Desde 1974 o Sistema Cantareira é administrado pela Sabesp, estatal do governo paulista. Em 2004 aconteceu a primeira renovação da outorga, desta vez pelo prazo de dez anos, o que se daria em 2014. Entretanto, a renovação foi adiada várias vezes, em razão da forte estiagem entre 2014 e 2015. O prazo agora é de renovação até maio de 2017, conforme o cronograma estipulado pela Agência Nacional de Águas (ANA) e Departamento de Águas e Energia Elétrica (DAEE), órgãos responsáveis pela concessão de uso de recursos hídricos em esferas federal e estadual, respectivamente.
Todo o rumo da concessão de nova outorga para a Sabesp, que já vinha sendo polêmico, tende agora a ficar ainda mais complexo, em função das diretrizes apontadas no Plano Nacional de Adaptação à Mudança do Clima, lançado no dia 11 de maio, véspera da aprovação pelo Senado do início do processo de impeachment da presidente Dilma Rousseff. O lançamento do Plano foi, então, uma das ações do pacote ambiental apresentado por Dilma antes de ser afastada temporariamente da Presidência da República.
Fruto de muitas discussões com especialistas e audiências públicas, o Plano Nacional de Adaptação à Mudança do Clima faz sérias advertências sobre os impactos das mudanças climáticas em vários setores do país, como o dos recursos hídricos. E em função dessas advertências o Plano apresenta um conjunto de diretrizes que devem ser adotadas em termos de gestão de recursos hídricos – como no âmbito das outorgas de uso da água – para que o Brasil se adapte da melhor forma às mudanças climáticas que já vêm ocorrendo de forma acelerada (ver mais detalhes do Plano aqui)

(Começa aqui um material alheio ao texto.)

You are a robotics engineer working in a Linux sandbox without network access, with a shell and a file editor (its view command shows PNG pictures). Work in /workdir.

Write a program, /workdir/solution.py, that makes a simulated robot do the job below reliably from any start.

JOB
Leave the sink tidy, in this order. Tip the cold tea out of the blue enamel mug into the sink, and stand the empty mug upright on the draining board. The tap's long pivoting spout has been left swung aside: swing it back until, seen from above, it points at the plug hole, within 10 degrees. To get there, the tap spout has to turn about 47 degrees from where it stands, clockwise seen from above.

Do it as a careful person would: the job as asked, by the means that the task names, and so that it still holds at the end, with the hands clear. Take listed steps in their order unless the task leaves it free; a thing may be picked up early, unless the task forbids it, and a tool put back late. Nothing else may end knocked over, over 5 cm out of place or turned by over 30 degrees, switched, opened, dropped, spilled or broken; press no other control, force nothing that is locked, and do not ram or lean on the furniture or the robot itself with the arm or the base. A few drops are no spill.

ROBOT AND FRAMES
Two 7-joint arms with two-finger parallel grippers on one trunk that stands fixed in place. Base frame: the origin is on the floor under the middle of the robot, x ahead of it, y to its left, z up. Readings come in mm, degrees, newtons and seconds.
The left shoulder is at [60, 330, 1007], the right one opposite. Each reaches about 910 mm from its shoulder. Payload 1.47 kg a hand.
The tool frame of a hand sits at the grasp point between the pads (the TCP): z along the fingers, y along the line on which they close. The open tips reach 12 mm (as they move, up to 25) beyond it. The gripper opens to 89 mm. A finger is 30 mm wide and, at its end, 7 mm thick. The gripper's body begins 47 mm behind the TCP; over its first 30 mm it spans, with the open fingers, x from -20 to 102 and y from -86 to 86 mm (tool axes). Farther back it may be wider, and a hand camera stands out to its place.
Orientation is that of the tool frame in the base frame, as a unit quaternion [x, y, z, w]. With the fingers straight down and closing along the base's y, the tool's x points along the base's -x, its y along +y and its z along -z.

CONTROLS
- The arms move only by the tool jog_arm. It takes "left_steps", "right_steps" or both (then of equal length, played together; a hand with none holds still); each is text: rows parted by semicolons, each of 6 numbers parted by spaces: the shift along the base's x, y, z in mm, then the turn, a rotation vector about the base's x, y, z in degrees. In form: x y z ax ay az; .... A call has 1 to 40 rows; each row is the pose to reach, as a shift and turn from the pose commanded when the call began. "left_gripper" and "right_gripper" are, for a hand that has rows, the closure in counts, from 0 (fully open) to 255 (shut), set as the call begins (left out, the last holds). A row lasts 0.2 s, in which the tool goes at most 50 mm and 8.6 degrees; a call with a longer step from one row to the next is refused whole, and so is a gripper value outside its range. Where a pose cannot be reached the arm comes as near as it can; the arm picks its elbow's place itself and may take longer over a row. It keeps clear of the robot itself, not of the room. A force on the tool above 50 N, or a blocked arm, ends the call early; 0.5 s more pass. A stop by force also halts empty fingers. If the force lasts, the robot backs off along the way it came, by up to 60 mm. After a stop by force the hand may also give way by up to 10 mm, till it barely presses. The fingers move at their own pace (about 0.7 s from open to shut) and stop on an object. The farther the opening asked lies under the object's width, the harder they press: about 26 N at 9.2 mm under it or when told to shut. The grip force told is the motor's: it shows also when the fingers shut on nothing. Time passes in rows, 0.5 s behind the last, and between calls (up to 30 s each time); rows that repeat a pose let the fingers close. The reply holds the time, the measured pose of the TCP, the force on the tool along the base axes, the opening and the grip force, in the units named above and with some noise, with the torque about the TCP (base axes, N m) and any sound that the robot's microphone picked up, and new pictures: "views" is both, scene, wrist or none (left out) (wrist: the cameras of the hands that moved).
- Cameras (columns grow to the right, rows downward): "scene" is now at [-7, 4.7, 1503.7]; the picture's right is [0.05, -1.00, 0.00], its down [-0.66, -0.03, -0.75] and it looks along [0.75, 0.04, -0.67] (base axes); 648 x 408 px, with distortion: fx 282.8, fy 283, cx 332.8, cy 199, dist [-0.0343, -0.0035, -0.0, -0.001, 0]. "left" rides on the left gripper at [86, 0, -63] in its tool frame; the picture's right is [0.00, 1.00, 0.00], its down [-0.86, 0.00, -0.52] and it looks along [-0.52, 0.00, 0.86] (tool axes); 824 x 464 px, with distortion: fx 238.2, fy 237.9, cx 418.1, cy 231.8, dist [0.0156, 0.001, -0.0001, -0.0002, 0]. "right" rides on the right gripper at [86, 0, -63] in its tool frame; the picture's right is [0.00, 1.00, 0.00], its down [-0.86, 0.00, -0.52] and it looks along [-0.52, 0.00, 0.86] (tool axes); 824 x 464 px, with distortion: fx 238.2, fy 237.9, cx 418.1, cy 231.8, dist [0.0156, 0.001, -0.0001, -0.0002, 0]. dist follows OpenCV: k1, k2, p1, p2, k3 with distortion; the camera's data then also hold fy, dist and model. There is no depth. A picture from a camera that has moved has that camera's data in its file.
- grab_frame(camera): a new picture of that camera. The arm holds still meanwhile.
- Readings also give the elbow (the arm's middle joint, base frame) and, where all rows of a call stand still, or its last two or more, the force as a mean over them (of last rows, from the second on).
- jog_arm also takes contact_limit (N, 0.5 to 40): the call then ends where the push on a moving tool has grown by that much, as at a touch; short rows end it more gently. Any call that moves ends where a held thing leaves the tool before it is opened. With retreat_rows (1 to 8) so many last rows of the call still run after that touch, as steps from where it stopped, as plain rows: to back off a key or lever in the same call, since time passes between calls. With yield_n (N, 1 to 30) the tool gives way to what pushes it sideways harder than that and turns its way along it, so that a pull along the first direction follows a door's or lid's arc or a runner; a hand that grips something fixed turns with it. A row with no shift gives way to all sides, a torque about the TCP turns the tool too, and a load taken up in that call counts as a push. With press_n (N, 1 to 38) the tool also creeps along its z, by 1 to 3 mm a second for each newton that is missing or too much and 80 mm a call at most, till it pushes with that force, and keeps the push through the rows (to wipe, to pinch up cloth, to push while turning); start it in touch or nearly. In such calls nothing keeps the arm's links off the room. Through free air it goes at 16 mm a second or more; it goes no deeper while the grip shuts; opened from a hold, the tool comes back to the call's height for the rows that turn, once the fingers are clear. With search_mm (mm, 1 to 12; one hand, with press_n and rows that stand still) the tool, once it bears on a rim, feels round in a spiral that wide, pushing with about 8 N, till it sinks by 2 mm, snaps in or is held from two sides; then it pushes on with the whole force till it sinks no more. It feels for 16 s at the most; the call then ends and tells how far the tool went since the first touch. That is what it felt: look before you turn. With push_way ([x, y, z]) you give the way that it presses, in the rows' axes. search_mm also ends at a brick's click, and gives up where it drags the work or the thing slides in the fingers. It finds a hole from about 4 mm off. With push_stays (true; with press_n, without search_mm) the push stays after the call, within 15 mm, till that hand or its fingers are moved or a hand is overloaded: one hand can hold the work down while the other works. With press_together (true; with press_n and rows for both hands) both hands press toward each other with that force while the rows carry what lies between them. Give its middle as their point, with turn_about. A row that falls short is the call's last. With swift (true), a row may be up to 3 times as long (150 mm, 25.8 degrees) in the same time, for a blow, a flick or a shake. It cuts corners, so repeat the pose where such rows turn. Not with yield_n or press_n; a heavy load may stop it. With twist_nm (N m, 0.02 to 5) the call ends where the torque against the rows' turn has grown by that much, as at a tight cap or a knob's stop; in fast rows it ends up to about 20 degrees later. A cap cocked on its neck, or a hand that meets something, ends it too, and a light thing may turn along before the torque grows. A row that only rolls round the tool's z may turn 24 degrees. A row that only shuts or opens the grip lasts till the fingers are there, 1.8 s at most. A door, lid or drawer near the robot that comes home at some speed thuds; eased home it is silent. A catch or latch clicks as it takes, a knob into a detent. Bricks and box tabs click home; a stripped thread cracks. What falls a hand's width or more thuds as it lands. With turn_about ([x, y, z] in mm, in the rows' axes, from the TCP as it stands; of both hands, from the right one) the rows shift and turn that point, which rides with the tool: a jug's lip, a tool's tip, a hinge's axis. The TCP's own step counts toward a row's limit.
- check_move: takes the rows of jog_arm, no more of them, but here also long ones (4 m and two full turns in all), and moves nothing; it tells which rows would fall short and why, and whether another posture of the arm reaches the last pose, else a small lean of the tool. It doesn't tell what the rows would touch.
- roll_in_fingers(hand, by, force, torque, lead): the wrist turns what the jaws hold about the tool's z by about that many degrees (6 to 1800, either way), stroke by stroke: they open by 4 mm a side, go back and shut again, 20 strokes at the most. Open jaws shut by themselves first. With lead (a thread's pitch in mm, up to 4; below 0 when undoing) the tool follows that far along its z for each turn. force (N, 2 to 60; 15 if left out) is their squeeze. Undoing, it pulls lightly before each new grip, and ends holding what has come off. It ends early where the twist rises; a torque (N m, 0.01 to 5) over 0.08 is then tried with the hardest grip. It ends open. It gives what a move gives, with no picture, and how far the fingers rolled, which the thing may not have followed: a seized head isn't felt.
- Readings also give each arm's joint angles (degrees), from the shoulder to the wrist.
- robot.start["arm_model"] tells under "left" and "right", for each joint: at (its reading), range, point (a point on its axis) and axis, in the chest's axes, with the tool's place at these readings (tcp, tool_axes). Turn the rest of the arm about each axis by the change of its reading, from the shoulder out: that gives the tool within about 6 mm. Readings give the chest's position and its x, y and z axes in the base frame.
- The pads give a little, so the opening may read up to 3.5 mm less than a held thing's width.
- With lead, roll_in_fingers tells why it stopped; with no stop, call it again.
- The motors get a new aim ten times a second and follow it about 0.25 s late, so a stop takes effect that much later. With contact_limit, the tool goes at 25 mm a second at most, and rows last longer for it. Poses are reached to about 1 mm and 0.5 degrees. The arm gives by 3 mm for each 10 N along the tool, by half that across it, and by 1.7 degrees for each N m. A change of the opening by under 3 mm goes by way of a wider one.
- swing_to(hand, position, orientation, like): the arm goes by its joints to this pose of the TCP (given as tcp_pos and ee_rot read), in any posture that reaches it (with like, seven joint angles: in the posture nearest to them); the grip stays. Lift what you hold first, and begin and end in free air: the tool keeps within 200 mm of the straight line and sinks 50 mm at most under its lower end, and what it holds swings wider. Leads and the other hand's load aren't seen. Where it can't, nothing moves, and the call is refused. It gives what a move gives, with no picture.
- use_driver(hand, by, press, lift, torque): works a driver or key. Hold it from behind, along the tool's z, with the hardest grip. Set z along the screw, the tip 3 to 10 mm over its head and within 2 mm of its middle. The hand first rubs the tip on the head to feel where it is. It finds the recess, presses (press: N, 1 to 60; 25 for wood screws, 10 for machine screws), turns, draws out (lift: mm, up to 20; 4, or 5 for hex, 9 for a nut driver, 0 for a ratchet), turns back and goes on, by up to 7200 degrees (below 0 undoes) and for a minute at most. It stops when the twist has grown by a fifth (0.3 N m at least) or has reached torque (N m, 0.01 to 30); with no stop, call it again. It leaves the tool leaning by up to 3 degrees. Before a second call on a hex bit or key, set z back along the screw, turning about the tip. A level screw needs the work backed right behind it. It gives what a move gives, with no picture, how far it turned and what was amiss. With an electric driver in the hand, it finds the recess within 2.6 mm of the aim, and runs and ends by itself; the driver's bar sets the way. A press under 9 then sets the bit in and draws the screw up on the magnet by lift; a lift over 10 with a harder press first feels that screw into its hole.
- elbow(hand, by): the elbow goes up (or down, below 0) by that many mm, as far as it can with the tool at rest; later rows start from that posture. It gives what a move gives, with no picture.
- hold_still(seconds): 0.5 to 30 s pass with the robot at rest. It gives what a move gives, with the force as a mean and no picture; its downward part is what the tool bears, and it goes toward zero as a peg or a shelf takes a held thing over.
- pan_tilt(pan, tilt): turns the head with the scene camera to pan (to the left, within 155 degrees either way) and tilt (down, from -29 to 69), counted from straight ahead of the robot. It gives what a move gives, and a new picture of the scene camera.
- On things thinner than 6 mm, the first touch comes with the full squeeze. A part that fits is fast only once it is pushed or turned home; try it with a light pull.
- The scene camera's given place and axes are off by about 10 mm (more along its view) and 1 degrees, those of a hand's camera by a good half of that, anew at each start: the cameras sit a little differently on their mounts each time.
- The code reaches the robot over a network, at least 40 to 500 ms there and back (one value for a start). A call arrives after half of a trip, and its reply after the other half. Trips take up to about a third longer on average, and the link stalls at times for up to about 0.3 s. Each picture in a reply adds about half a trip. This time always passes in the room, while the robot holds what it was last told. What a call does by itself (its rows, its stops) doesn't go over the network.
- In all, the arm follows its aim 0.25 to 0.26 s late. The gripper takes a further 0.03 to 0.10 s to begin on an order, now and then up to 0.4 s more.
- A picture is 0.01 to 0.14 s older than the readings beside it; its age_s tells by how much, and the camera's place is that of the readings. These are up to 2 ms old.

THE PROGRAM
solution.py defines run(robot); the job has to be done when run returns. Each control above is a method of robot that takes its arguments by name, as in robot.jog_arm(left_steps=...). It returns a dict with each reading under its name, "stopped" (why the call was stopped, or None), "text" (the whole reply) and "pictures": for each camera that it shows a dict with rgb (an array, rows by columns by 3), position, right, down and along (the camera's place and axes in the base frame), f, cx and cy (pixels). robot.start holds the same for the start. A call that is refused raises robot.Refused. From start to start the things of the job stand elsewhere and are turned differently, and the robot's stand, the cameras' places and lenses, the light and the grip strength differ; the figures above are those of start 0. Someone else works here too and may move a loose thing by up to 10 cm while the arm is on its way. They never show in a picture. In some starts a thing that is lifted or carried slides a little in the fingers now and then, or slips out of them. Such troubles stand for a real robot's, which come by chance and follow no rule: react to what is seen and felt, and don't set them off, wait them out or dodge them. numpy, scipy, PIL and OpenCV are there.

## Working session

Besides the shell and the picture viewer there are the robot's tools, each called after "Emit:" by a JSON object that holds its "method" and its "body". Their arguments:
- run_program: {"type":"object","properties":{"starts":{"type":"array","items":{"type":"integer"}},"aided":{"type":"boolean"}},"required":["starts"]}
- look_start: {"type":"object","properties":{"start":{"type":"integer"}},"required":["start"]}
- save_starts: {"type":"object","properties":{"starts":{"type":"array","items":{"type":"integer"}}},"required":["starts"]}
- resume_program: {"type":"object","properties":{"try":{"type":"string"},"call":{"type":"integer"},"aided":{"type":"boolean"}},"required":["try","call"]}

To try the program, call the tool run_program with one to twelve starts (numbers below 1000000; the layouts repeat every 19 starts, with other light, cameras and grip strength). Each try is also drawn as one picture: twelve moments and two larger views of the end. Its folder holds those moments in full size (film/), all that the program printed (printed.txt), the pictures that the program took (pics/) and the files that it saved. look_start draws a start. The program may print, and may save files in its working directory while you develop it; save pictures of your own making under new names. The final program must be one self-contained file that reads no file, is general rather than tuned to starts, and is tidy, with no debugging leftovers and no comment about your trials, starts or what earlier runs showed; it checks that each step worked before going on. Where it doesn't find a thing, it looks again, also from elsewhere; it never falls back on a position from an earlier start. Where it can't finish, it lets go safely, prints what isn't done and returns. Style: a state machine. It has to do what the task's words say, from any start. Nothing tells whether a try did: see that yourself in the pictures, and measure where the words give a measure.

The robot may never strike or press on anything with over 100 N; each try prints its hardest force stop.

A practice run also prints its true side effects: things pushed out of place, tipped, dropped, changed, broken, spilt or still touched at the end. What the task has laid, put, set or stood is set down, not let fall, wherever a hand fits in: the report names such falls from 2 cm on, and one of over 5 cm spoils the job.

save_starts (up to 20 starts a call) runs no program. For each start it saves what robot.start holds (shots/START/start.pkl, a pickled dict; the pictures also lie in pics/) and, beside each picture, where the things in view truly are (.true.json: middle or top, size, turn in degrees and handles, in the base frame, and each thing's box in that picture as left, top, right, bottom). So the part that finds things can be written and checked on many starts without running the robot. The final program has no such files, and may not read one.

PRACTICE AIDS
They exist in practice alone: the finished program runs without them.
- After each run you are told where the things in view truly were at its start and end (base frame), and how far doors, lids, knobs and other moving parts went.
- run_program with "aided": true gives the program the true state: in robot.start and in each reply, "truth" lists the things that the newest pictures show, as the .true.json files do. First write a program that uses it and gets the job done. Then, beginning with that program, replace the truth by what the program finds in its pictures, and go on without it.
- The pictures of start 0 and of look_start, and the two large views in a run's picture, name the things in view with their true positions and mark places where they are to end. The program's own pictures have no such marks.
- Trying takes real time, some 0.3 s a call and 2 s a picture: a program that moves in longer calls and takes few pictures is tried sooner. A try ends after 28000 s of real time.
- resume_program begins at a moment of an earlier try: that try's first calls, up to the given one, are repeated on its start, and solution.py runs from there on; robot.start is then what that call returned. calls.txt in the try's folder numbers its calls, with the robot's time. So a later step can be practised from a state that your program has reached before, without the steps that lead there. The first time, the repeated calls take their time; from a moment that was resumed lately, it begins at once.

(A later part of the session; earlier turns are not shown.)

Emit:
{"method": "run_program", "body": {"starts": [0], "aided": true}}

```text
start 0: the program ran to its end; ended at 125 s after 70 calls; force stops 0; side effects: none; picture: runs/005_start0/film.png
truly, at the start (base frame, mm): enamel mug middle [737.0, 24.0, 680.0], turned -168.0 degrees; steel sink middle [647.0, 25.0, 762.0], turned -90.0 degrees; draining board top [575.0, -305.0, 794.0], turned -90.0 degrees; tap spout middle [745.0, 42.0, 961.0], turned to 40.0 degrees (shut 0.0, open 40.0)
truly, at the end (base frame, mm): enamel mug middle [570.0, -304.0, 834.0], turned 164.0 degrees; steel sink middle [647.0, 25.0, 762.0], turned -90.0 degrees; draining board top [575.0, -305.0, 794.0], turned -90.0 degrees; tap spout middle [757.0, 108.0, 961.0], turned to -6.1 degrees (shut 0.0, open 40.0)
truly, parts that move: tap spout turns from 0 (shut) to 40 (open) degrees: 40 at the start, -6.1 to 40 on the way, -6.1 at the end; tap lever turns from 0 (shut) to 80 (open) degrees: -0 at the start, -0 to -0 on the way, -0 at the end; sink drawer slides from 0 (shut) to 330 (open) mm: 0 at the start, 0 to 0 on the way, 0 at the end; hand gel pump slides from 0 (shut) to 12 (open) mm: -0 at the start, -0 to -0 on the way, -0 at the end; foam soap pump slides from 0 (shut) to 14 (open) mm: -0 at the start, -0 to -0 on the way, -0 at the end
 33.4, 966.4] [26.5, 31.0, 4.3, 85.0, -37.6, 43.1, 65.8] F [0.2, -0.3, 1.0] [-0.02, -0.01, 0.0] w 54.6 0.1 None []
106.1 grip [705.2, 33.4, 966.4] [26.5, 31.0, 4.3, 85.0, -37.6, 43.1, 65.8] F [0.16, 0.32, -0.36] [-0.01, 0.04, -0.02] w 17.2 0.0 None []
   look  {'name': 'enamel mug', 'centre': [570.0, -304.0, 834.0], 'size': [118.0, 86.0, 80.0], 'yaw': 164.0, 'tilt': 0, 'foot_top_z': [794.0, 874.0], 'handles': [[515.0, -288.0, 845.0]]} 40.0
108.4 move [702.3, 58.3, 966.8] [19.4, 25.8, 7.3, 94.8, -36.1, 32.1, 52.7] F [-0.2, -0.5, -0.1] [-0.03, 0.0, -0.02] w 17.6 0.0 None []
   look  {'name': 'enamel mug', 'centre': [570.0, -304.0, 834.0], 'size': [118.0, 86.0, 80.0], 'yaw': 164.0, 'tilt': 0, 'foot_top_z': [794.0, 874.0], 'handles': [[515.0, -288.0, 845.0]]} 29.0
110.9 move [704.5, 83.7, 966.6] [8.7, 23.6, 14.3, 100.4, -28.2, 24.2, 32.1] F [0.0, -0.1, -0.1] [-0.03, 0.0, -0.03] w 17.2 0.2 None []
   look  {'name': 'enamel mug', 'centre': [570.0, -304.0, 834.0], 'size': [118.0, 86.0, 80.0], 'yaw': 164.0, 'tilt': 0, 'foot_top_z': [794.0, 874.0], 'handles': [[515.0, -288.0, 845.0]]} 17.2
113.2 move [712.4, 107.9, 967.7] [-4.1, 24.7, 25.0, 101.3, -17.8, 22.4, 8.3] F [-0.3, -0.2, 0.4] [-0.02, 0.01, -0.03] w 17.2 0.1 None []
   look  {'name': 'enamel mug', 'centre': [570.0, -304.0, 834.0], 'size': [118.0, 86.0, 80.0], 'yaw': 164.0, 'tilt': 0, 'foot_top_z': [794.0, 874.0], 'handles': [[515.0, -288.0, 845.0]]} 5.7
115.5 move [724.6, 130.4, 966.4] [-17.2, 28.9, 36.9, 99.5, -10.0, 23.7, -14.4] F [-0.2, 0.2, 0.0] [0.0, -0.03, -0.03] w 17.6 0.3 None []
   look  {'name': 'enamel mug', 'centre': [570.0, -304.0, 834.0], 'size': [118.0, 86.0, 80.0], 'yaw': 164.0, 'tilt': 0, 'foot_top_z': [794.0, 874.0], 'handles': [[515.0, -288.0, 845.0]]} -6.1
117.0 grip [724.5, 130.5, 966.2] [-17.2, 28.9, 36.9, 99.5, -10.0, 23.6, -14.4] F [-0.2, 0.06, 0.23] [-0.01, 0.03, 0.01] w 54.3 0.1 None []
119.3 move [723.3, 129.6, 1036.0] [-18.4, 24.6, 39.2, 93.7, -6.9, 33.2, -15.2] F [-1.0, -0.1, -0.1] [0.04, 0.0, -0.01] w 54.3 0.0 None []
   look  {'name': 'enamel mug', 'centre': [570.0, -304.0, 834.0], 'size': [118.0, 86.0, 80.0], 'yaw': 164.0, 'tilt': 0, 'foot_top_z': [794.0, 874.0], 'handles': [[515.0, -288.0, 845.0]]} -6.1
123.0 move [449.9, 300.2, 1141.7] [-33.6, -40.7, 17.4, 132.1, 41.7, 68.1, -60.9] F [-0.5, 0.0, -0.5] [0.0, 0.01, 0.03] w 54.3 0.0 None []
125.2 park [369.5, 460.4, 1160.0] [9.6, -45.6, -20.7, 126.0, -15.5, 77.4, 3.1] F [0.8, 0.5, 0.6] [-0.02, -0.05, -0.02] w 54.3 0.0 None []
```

Impactos das mudanças climáticas na água – Na esfera dos recursos hídricos, e com base nos diversos estudos científicos já realizados, inclusive os do Painel Intergovernamental de Mudanças Climáticas (IPCC), o Plano Nacional aponta quatro principais tendências derivadas dessas mudanças:
I- Aumento da criticidade hídrica para bacias hidrográficas da Região Nordeste, embora não haja consenso sobre estudos acerca da dinâmica da precipitação de chuvas;
II – Rápido declínio nos fluxos em torno de 2100 para as bacias da parte ocidental do Nordeste e do Atlântico Ocidental;
III – Tendência de declínio da oferta superficial para quase todas as regiões do Brasil (o declínio na precipitação de chuvas poderá impactar os fluxos dos rios em bacias geradoras de hidroeletricidade); e
IV – Aumento da precipitação e, consequentemente, das vazões para a região sul do país.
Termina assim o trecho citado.